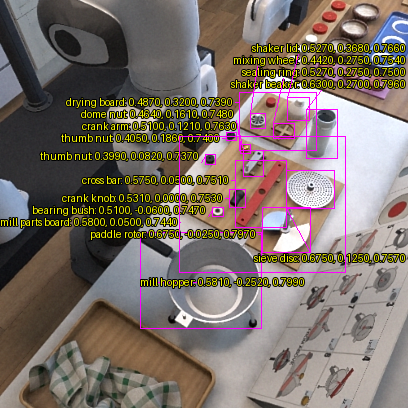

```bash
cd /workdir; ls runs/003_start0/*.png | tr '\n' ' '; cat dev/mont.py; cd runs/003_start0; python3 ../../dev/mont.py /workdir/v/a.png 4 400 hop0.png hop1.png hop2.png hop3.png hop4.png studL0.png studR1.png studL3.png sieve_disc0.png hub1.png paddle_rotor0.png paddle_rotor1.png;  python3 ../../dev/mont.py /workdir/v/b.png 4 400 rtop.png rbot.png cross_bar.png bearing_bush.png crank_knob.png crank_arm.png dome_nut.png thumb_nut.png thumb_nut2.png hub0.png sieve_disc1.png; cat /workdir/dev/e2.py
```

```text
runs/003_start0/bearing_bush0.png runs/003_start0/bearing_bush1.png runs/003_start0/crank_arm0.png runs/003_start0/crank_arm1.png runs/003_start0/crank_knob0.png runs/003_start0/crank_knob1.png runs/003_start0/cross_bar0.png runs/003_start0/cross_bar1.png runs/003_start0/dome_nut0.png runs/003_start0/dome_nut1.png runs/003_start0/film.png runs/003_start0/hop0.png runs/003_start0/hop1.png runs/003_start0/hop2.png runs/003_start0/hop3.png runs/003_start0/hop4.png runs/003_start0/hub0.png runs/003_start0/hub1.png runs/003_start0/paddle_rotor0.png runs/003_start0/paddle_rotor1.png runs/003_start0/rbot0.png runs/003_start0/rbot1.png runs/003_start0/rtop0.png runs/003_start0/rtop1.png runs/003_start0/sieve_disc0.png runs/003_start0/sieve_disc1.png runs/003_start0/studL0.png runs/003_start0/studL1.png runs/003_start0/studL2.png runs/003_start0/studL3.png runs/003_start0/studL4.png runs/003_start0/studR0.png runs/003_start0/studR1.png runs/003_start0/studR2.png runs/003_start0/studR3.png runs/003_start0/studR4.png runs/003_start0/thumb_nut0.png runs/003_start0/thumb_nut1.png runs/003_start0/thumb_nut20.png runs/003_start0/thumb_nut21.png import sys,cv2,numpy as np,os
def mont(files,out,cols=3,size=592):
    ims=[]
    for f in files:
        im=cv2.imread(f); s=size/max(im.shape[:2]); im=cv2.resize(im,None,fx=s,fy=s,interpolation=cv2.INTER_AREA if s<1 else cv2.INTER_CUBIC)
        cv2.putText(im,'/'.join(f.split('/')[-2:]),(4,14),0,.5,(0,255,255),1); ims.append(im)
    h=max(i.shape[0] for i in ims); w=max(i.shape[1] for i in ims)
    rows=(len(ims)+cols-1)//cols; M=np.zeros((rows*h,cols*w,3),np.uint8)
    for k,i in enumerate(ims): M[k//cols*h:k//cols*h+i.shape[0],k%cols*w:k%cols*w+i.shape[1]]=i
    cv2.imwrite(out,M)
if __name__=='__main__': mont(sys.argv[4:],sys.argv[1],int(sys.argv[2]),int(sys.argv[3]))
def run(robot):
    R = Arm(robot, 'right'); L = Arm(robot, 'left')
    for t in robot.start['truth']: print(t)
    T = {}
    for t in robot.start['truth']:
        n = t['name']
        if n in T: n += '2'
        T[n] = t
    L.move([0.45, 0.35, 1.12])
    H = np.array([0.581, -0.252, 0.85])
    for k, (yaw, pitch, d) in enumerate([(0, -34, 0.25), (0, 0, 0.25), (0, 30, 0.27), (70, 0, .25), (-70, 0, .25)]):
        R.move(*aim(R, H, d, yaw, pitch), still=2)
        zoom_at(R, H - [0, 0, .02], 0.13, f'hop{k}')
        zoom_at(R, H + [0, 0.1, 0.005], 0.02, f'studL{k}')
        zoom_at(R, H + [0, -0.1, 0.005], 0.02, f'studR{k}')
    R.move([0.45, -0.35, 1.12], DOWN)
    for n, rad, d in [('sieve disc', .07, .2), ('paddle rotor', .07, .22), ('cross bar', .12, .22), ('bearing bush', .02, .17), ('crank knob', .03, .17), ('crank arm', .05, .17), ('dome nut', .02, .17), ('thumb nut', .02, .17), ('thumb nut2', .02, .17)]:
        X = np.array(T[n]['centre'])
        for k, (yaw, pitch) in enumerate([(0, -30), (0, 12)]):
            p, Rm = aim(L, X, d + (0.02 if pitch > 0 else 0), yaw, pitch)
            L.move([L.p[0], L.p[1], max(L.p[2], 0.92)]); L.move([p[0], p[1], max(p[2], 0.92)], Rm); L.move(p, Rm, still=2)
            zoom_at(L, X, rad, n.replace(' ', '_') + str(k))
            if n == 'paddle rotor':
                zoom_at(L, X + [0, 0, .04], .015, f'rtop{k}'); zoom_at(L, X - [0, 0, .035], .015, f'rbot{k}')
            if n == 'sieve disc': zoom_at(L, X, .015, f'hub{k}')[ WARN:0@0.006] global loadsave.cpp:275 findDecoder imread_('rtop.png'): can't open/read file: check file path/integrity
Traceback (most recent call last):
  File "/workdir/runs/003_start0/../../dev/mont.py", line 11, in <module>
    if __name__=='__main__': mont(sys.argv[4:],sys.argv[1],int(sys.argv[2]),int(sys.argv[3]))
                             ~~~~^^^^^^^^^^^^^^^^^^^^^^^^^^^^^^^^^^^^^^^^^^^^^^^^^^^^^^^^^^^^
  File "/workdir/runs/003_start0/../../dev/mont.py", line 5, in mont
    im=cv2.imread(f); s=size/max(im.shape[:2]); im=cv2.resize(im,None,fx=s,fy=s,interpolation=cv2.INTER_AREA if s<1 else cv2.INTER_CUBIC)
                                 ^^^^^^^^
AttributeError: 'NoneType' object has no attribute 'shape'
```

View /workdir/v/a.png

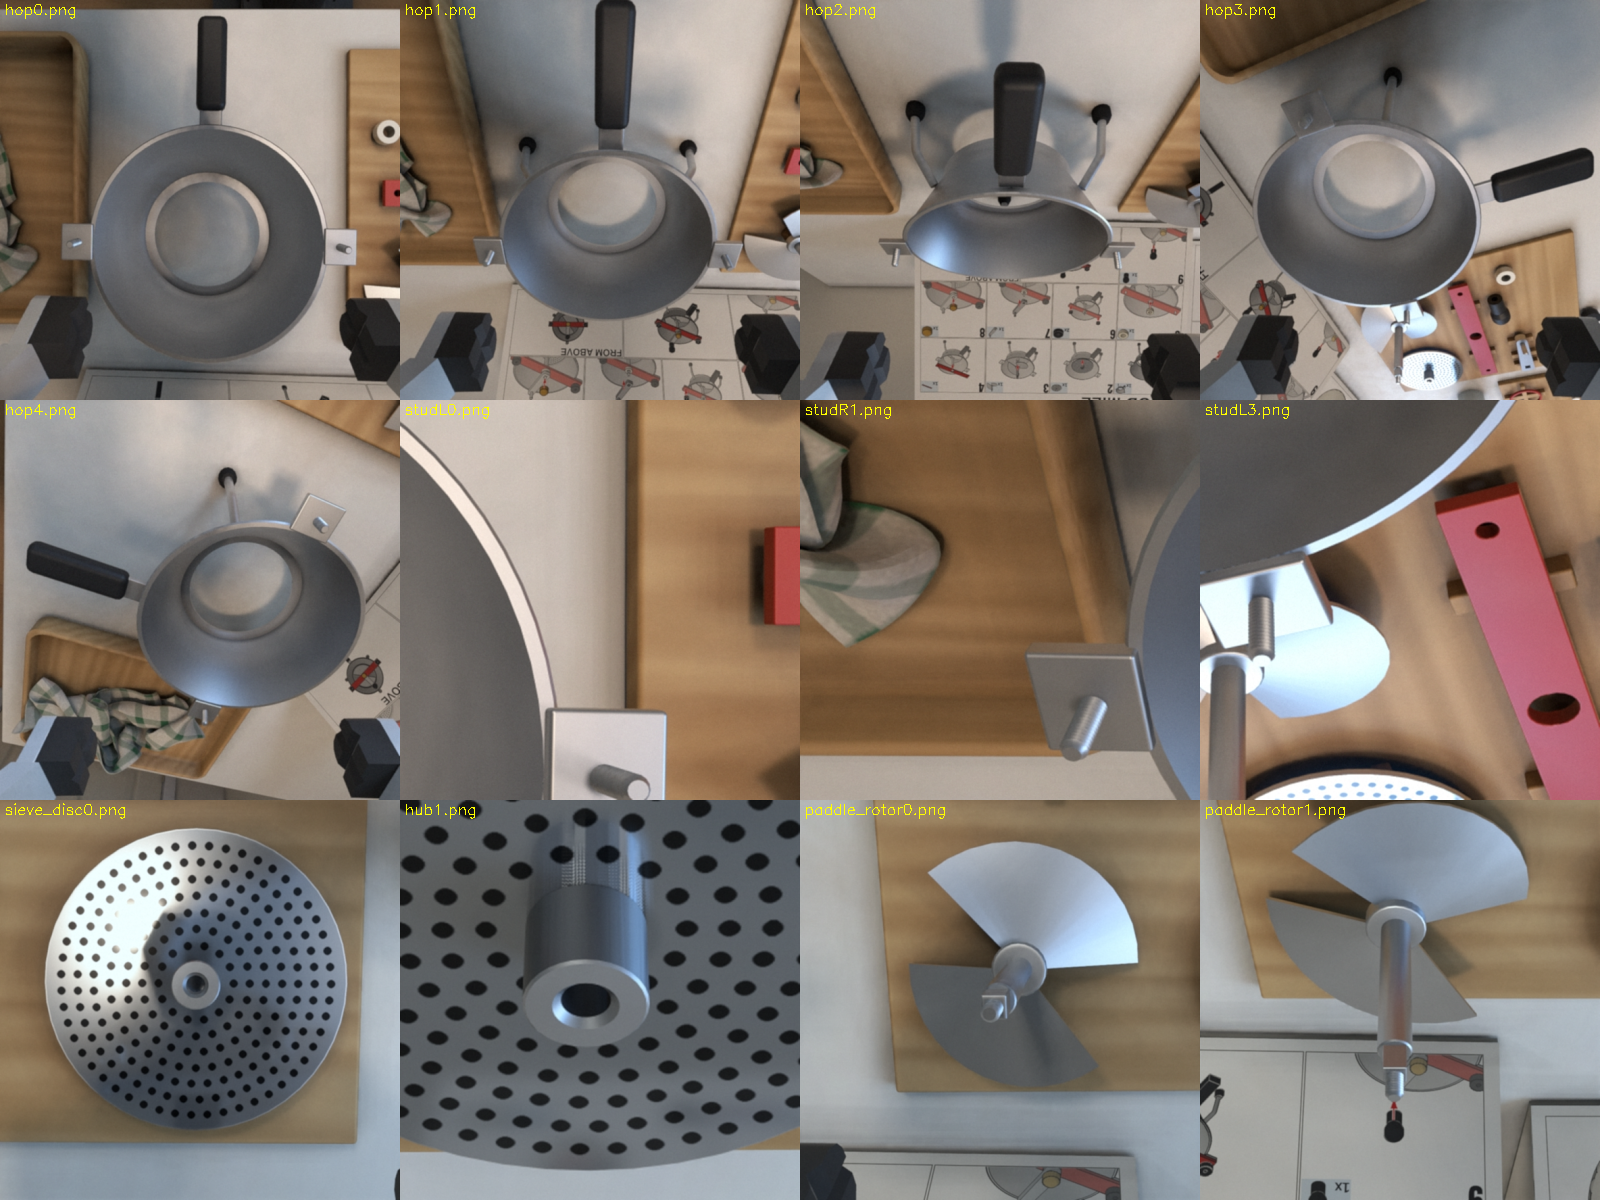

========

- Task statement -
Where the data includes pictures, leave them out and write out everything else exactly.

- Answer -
```bash
cd /workdir; ls runs/003_start0/*.png | tr '\n' ' '; cat dev/mont.py; cd runs/003_start0; python3 ../../dev/mont.py /workdir/v/a.png 4 400 hop0.png hop1.png hop2.png hop3.png hop4.png studL0.png studR1.png studL3.png sieve_disc0.png hub1.png paddle_rotor0.png paddle_rotor1.png;  python3 ../../dev/mont.py /workdir/v/b.png 4 400 rtop.png rbot.png cross_bar.png bearing_bush.png crank_knob.png crank_arm.png dome_nut.png thumb_nut.png thumb_nut2.png hub0.png sieve_disc1.png; cat /workdir/dev/e2.py
```

```text
runs/003_start0/bearing_bush0.png runs/003_start0/bearing_bush1.png runs/003_start0/crank_arm0.png runs/003_start0/crank_arm1.png runs/003_start0/crank_knob0.png runs/003_start0/crank_knob1.png runs/003_start0/cross_bar0.png runs/003_start0/cross_bar1.png runs/003_start0/dome_nut0.png runs/003_start0/dome_nut1.png runs/003_start0/film.png runs/003_start0/hop0.png runs/003_start0/hop1.png runs/003_start0/hop2.png runs/003_start0/hop3.png runs/003_start0/hop4.png runs/003_start0/hub0.png runs/003_start0/hub1.png runs/003_start0/paddle_rotor0.png runs/003_start0/paddle_rotor1.png runs/003_start0/rbot0.png runs/003_start0/rbot1.png runs/003_start0/rtop0.png runs/003_start0/rtop1.png runs/003_start0/sieve_disc0.png runs/003_start0/sieve_disc1.png runs/003_start0/studL0.png runs/003_start0/studL1.png runs/003_start0/studL2.png runs/003_start0/studL3.png runs/003_start0/studL4.png runs/003_start0/studR0.png runs/003_start0/studR1.png runs/003_start0/studR2.png runs/003_start0/studR3.png runs/003_start0/studR4.png runs/003_start0/thumb_nut0.png runs/003_start0/thumb_nut1.png runs/003_start0/thumb_nut20.png runs/003_start0/thumb_nut21.png import sys,cv2,numpy as np,os
def mont(files,out,cols=3,size=592):
    ims=[]
    for f in files:
        im=cv2.imread(f); s=size/max(im.shape[:2]); im=cv2.resize(im,None,fx=s,fy=s,interpolation=cv2.INTER_AREA if s<1 else cv2.INTER_CUBIC)
        cv2.putText(im,'/'.join(f.split('/')[-2:]),(4,14),0,.5,(0,255,255),1); ims.append(im)
    h=max(i.shape[0] for i in ims); w=max(i.shape[1] for i in ims)
    rows=(len(ims)+cols-1)//cols; M=np.zeros((rows*h,cols*w,3),np.uint8)
    for k,i in enumerate(ims): M[k//cols*h:k//cols*h+i.shape[0],k%cols*w:k%cols*w+i.shape[1]]=i
    cv2.imwrite(out,M)
if __name__=='__main__': mont(sys.argv[4:],sys.argv[1],int(sys.argv[2]),int(sys.argv[3]))
def run(robot):
    R = Arm(robot, 'right'); L = Arm(robot, 'left')
    for t in robot.start['truth']: print(t)
    T = {}
    for t in robot.start['truth']:
        n = t['name']
        if n in T: n += '2'
        T[n] = t
    L.move([0.45, 0.35, 1.12])
    H = np.array([0.581, -0.252, 0.85])
    for k, (yaw, pitch, d) in enumerate([(0, -34, 0.25), (0, 0, 0.25), (0, 30, 0.27), (70, 0, .25), (-70, 0, .25)]):
        R.move(*aim(R, H, d, yaw, pitch), still=2)
        zoom_at(R, H - [0, 0, .02], 0.13, f'hop{k}')
        zoom_at(R, H + [0, 0.1, 0.005], 0.02, f'studL{k}')
        zoom_at(R, H + [0, -0.1, 0.005], 0.02, f'studR{k}')
    R.move([0.45, -0.35, 1.12], DOWN)
    for n, rad, d in [('sieve disc', .07, .2), ('paddle rotor', .07, .22), ('cross bar', .12, .22), ('bearing bush', .02, .17), ('crank knob', .03, .17), ('crank arm', .05, .17), ('dome nut', .02, .17), ('thumb nut', .02, .17), ('thumb nut2', .02, .17)]:
        X = np.array(T[n]['centre'])
        for k, (yaw, pitch) in enumerate([(0, -30), (0, 12)]):
            p, Rm = aim(L, X, d + (0.02 if pitch > 0 else 0), yaw, pitch)
            L.move([L.p[0], L.p[1], max(L.p[2], 0.92)]); L.move([p[0], p[1], max(p[2], 0.92)], Rm); L.move(p, Rm, still=2)
            zoom_at(L, X, rad, n.replace(' ', '_') + str(k))
            if n == 'paddle rotor':
                zoom_at(L, X + [0, 0, .04], .015, f'rtop{k}'); zoom_at(L, X - [0, 0, .035], .015, f'rbot{k}')
            if n == 'sieve disc': zoom_at(L, X, .015, f'hub{k}')[ WARN:0@0.006] global loadsave.cpp:275 findDecoder imread_('rtop.png'): can't open/read file: check file path/integrity
Traceback (most recent call last):
  File "/workdir/runs/003_start0/../../dev/mont.py", line 11, in <module>
    if __name__=='__main__': mont(sys.argv[4:],sys.argv[1],int(sys.argv[2]),int(sys.argv[3]))
                             ~~~~^^^^^^^^^^^^^^^^^^^^^^^^^^^^^^^^^^^^^^^^^^^^^^^^^^^^^^^^^^^^
  File "/workdir/runs/003_start0/../../dev/mont.py", line 5, in mont
    im=cv2.imread(f); s=size/max(im.shape[:2]); im=cv2.resize(im,None,fx=s,fy=s,interpolation=cv2.INTER_AREA if s<1 else cv2.INTER_CUBIC)
                                 ^^^^^^^^
AttributeError: 'NoneType' object has no attribute 'shape'
```

View /workdir/v/a.png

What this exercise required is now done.